Radius of circle with complex equation

The expression $\frac{z-i}{z-1}$ represents the following operation in complex space:

Consider two vectors $z-i$ and $z-1$ . Suppose the magnitudes are the same. Then, the operation of division is subtracting their angles. If the angles are 90 degrees apart then the result is purely complex. One place where this occurs is at the origin.

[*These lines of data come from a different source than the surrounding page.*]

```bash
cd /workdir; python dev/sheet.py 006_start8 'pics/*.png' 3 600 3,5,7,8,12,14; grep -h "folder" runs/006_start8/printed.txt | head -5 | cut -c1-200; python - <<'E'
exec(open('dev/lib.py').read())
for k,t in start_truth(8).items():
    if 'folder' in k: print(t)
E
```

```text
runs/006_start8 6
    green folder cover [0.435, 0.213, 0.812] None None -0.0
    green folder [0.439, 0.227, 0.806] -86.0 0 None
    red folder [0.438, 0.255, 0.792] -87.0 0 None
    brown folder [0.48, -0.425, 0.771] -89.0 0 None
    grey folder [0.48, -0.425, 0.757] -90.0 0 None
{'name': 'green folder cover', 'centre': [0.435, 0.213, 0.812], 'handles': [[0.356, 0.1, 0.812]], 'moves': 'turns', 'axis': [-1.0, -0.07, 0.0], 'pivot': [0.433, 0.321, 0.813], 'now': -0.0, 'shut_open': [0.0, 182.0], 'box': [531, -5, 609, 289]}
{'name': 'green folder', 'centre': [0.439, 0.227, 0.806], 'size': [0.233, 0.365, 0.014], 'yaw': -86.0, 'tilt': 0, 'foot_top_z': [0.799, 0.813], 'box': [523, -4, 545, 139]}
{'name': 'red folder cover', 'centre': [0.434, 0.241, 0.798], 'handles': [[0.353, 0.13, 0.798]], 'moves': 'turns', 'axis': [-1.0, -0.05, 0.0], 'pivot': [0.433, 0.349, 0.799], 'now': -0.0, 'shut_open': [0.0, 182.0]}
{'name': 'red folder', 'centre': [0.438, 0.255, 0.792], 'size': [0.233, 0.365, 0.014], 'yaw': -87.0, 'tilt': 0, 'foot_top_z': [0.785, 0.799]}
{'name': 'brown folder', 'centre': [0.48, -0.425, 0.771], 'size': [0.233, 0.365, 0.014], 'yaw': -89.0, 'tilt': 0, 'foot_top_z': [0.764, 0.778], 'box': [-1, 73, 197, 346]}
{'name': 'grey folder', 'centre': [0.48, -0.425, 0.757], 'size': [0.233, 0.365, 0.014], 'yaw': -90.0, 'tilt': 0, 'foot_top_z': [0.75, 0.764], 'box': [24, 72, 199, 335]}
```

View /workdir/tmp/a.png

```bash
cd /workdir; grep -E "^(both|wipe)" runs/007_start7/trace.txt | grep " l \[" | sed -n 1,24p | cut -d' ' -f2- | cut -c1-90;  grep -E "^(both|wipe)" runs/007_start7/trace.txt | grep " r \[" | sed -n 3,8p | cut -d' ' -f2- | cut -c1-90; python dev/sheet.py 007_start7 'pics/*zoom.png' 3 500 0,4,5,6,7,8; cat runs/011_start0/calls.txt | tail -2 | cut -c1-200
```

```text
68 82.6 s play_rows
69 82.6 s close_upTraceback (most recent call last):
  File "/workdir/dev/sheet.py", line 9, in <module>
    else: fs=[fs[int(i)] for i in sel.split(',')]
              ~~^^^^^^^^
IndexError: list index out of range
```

Since the circle is centered at $(0.5, 0.5i)$ we simply need to find the distance between the origin and that point.

Letting $z=x+iy$ , we can develop easily $\mathrm{Re}\left(\frac{z-i}{z-1}\right)=\frac{x^2+y^2-x-y}{(x-1)^2+y^2}$ Thus such points $z$ satisfy the equation $x^2+y^2-x-y=0$ , and this is the equation of a circle of radius $\frac{\sqrt{2}}{2}$ , centered at the point $(\frac{1}{2},\frac{1}{2})$ , so we obtain that the solution is $\frac{\sqrt{2}}{2}\approx 0.707$ .

In fact, the hypothesis that the center is $\frac{1}{2}(1+i)$ is not necessary.

If radius of the circle is r

| z - 1/2(1+i) | = r

As ( z - i) / ( z - 1) is purely imaginary ,

( z - i) / ( z - 1) = a i

Let's take z = x + y i , x and y are non zero

( z - i) / ( z - 1) = a i

[ x + ( y - 1) i ] / [ ( x - 1 ) + y i ] = a i

[ x ( x - 1 ) + y ( y - 1 ) ] / [ ( x -1 ) ^ 2 + y ^ 2 ] = 0 as ( z - i) / ( z - 1) is purely imaginary

x ( x - 1 ) + y ( y - 1 ) = 0

As x and y are non zero

x = 1 and y = 1

z = 1 + i

| z - 1/2(1+i) | = r

| ( 1 + i) - 1/2 ( 1 + i ) | = r

1/2 | 1+ i | = r

r = 0 . 707

If above expression is purely imaginary, then , real part of z must be 1 ( see the denominator) and imaginary part must be i (see the numerator).

If any real number in denominator is left, then it will surely give a real part.

Similarly, if there is another imaginary part except i, then in numerator one real number is surely left, which will give a real part.